I had a big and very loving host family in Bo
Everyone in that bar seemed to know what it felt like to claw, and scream, and bite, and hope for something more to take from that opportunity. They knew what it was like to dribble into the opposition with no real chance but dreaming for more, just as my host cousins and brothers showed me on the football field.
It was a funny moment to realize how much culture was reflected just in the way my host family approached sport. There was little team work, little pragmatism, there were no role players in this version of football, no individuals forsaking their independent glory for the sake of a greater team ideal.
It was ten attackers on a field each searching for his own opportunity to take and run away. A team mate was simply someone else trying to score on the same goalie, not a reliable partner to advance the ball and build a sustained offense. It was a version of football I didn’t really know how to play, and so withdrew from, but I loved it for how much it told tell me. Loved it for how much it told me about everyone playing in front of me.
Salone is a land of few personal opportunities, and when one happened to appear, even if just a glimmer, one had to make all effort to grab at it, to attack it, to cling to any fleeting glimmer that it could be more.
In this version sharing only insured what little there was to go around would be split into oblivion, no one person getting anything, truly. A goal seemed to not be a collective accomplishment, but an individual achievement, so long as the individual shed all adversity to achieve what he could with what little he was given.
The only way to guarantee that anyone could have what they want ever is to take it, wholly, cling to it, not let it go, and see how far it goes. I realized my version did not mesh at all; trying to play one-two passes and make runs to disguise my lack of technique and skill. So whenever the ball fell to my feet, I did the next best thing I knew how to do, playing it off to the nearest individual trying to score in the same direction as me, and watch ardently as he put everything he had in that moment to score.

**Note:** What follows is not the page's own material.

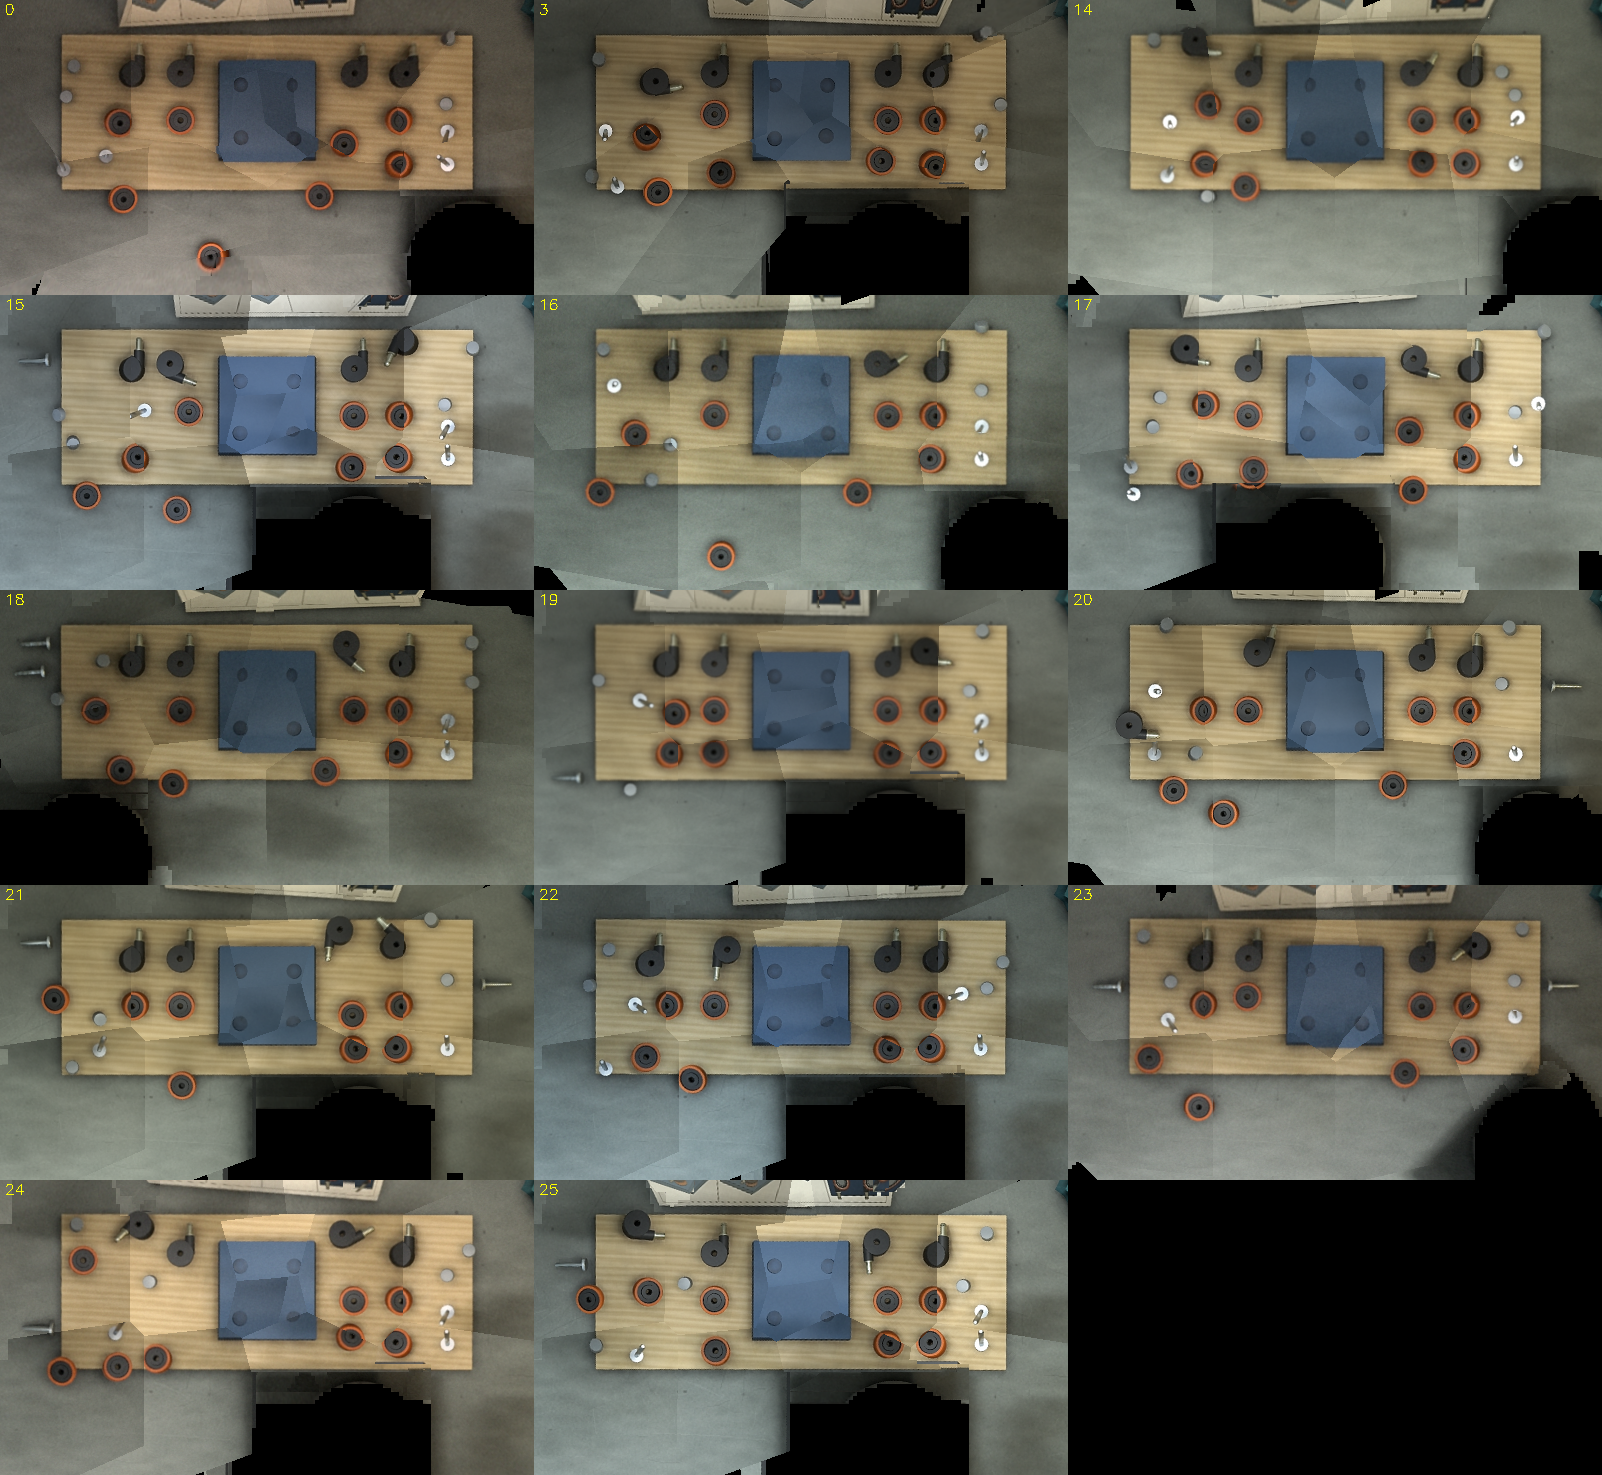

It happened to be the last time I played soccer with my host family. Not even two weeks later the entire American Peace Corps presence in Sierra Leone was withdrawn, our potentially two year stay becoming a casualty, albeit the least, of the spreading Ebola Virus. News from the country continues to worsen, and the numbers have only become more and more frightening. In a land of few opportunities I can only imagine how many more have disappeared with their society shrinking and closing ranks to deal with the greatest threat to its existence since Civil War came to a halt twelve years prior.
I have not had a chance to talk to my host family on the phone since I left, but I do correspond by email, trying to maintain regular contact so that I can assure myself that they are still safe and with each other. In one such email my host mother’s fiance told me how debilitating Ebola’s impact had become, shutting down local commerce. He proceeded to tell me that everyone in my host family was still alright and healthy. As his email concluded, he added that Nyake and Hamid wanted me to know how many goals they had scored in a game a few days prior. I could only imagine how happy it had made them for one day.
Sweet memories. I’m sure you miss them.